It can be very surprising when code which was previously compiling is suddenly failing with an error like:
Task-isolated 'foo' is passed as a 'sending' parameter; Uses in callee may race with later task-isolated uses
or:
Sending value of non-Sendable type 'Foo' risks causing data races
Passing task-isolated value of non-Sendable type 'Foo' as a 'sending' parameter to initializer 'init(_:)' risks causing races inbetween task-isolated uses and uses reachable from 'init(_:)'
My understanding of Region Based Isolated (RBI) is that the compiler silently colors each value as either bound to the current "isolation region" or not, and if you attempt to send a "bound" value ("task-isolated"?) to a different region then you will get an error similar to those above.

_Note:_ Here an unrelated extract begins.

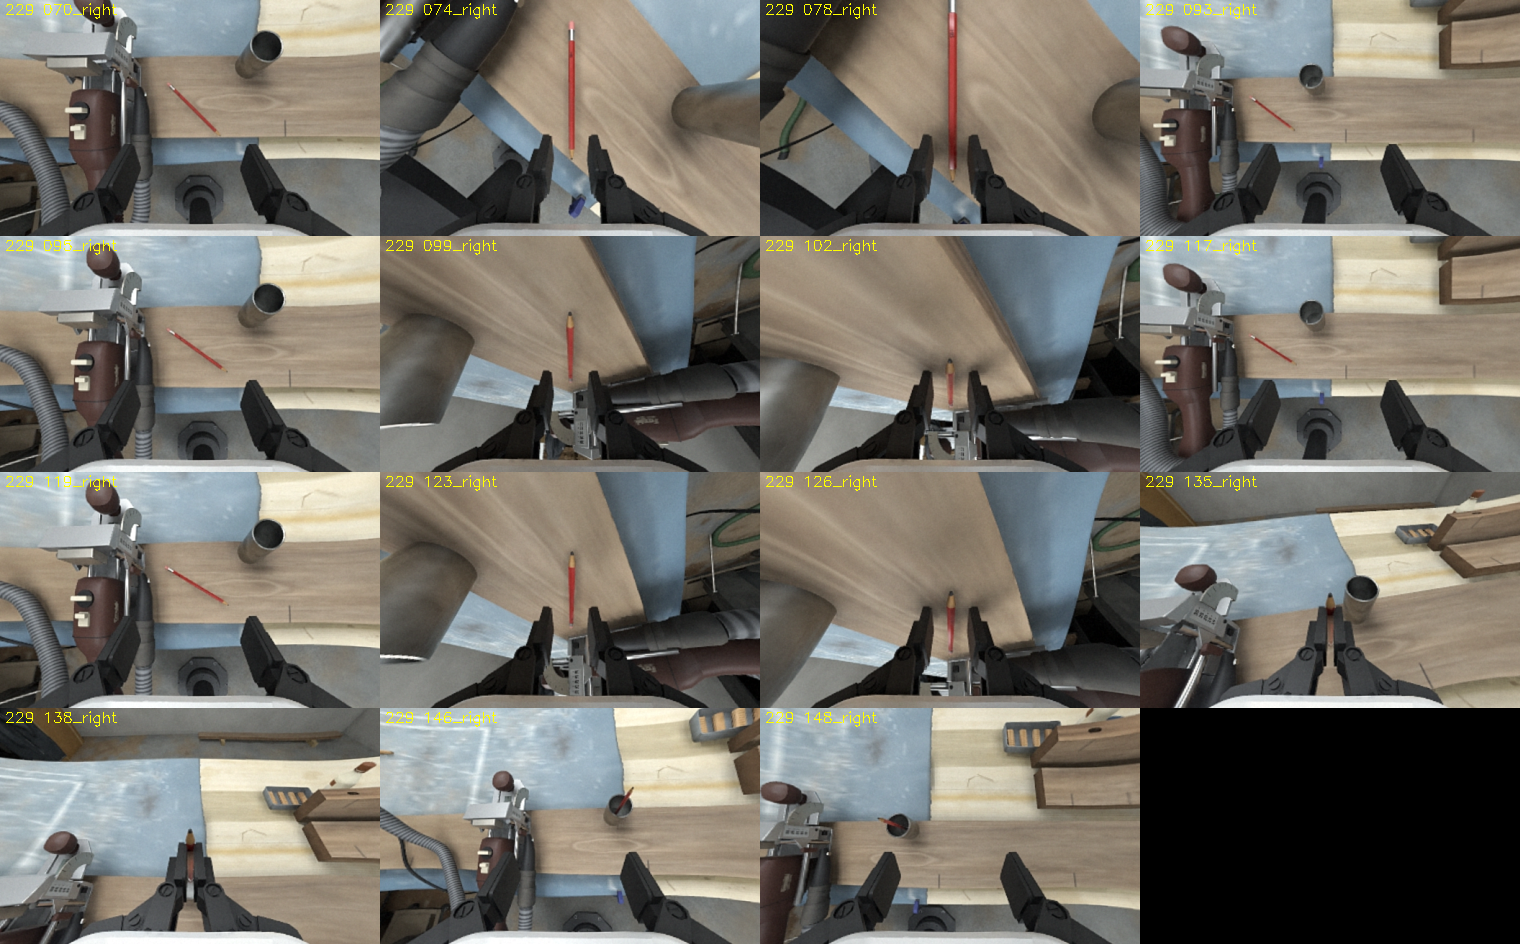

What I had not thought about until being bitten by this issue again just now is the full set of rules that determine whether a value is "task-isolated" or "disconnected", and the big rule that I wasn't conscious of is that when a value is initialized it will be disconnected if all values passed to the initializer are disconnected, but if one of those arguments becomes task-isolated then the value being initialized is also considered task-isolated.
I think that both for the seasoned concurrency expert who wants to fix the given isolation issue and for the novice who is trying to build their mental model about Swift Concurrency it would go a long way if at the site of the attempt to send the task-isolated value one of the diagnostics listed the task-isolated initializer arguments that are responsible for infecting the value and binding it to the current region.
I'm sure that there are all kinds of edge cases where such a list could not be generated, but it seems like it should be pretty straightforward in the simpler cases, and given how opaque the RBI errors are and how much effort the Swift team is putting toward branding Swift Concurrency as reasonably approachable this seems to me like it should be a somewhat high priority.